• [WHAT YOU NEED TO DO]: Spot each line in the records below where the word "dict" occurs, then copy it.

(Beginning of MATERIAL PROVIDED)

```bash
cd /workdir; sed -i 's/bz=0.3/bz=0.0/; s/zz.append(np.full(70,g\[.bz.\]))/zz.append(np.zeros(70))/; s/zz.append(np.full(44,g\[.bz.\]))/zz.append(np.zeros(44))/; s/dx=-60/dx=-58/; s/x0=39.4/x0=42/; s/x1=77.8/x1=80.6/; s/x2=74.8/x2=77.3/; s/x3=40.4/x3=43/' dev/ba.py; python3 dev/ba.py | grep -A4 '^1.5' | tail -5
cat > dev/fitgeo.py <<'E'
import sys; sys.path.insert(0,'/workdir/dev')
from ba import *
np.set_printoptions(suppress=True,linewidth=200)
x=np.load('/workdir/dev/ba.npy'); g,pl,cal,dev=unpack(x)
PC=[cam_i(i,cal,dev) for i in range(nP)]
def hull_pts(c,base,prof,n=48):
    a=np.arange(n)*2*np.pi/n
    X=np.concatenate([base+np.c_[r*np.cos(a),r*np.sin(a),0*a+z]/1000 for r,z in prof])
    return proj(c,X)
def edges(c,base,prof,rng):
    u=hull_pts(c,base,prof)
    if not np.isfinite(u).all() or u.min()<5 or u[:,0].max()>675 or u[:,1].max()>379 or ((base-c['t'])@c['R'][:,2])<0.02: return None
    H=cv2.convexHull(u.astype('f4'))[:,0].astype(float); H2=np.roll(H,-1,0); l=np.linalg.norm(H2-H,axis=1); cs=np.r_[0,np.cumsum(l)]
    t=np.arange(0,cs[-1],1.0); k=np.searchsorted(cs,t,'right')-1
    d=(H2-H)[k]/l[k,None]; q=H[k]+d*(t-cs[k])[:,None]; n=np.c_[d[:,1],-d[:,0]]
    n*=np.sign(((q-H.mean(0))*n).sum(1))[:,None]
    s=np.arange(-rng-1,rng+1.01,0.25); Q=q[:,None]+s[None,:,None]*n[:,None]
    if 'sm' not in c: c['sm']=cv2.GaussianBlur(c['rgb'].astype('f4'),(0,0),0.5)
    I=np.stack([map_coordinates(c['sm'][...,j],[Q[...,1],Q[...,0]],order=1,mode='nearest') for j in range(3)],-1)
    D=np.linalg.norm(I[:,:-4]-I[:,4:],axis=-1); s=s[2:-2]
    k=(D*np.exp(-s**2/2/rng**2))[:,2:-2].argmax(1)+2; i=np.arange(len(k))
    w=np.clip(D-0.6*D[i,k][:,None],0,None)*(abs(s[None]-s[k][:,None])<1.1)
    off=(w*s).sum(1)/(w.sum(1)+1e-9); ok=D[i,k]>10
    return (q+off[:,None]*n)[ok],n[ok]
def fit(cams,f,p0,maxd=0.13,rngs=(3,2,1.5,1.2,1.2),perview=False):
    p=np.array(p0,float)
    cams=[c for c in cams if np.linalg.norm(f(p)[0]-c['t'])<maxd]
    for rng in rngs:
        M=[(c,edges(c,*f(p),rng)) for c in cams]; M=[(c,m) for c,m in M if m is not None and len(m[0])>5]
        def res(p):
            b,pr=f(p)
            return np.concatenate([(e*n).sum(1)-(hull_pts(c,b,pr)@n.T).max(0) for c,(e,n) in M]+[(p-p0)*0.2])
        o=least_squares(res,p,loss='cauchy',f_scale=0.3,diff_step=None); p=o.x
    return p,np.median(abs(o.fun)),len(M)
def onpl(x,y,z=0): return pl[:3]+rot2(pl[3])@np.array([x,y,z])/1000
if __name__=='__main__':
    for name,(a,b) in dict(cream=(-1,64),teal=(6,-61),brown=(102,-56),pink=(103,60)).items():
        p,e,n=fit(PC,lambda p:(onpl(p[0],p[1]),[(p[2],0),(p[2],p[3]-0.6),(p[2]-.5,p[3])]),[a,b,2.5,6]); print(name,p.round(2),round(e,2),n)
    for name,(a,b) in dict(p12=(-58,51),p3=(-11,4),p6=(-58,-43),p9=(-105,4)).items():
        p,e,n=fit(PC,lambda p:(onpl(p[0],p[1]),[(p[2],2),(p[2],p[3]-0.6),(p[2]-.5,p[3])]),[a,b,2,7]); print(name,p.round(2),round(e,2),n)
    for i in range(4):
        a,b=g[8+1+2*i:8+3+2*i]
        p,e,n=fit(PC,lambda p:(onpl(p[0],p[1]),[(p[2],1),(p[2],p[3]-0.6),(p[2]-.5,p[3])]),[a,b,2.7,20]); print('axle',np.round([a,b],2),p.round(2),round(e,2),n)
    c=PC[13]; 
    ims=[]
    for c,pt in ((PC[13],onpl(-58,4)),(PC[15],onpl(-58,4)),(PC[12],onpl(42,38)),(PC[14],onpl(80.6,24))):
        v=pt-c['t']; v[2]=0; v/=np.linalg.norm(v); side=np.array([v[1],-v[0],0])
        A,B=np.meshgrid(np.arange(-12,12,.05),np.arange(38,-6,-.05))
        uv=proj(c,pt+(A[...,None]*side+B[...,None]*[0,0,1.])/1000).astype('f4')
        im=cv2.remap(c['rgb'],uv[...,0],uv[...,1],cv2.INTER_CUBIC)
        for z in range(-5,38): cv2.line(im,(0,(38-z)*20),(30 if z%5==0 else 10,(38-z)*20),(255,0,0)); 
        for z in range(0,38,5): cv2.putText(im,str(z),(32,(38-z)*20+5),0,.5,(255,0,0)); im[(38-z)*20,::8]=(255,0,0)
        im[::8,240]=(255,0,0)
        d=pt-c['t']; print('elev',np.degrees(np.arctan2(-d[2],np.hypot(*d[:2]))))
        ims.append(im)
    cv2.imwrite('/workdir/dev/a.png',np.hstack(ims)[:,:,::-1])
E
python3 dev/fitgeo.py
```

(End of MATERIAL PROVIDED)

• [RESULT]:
    for name,(a,b) in dict(cream=(-1,64),teal=(6,-61),brown=(102,-56),pink=(103,60)).items():
    for name,(a,b) in dict(p12=(-58,51),p3=(-11,4),p6=(-58,-43),p9=(-105,4)).items():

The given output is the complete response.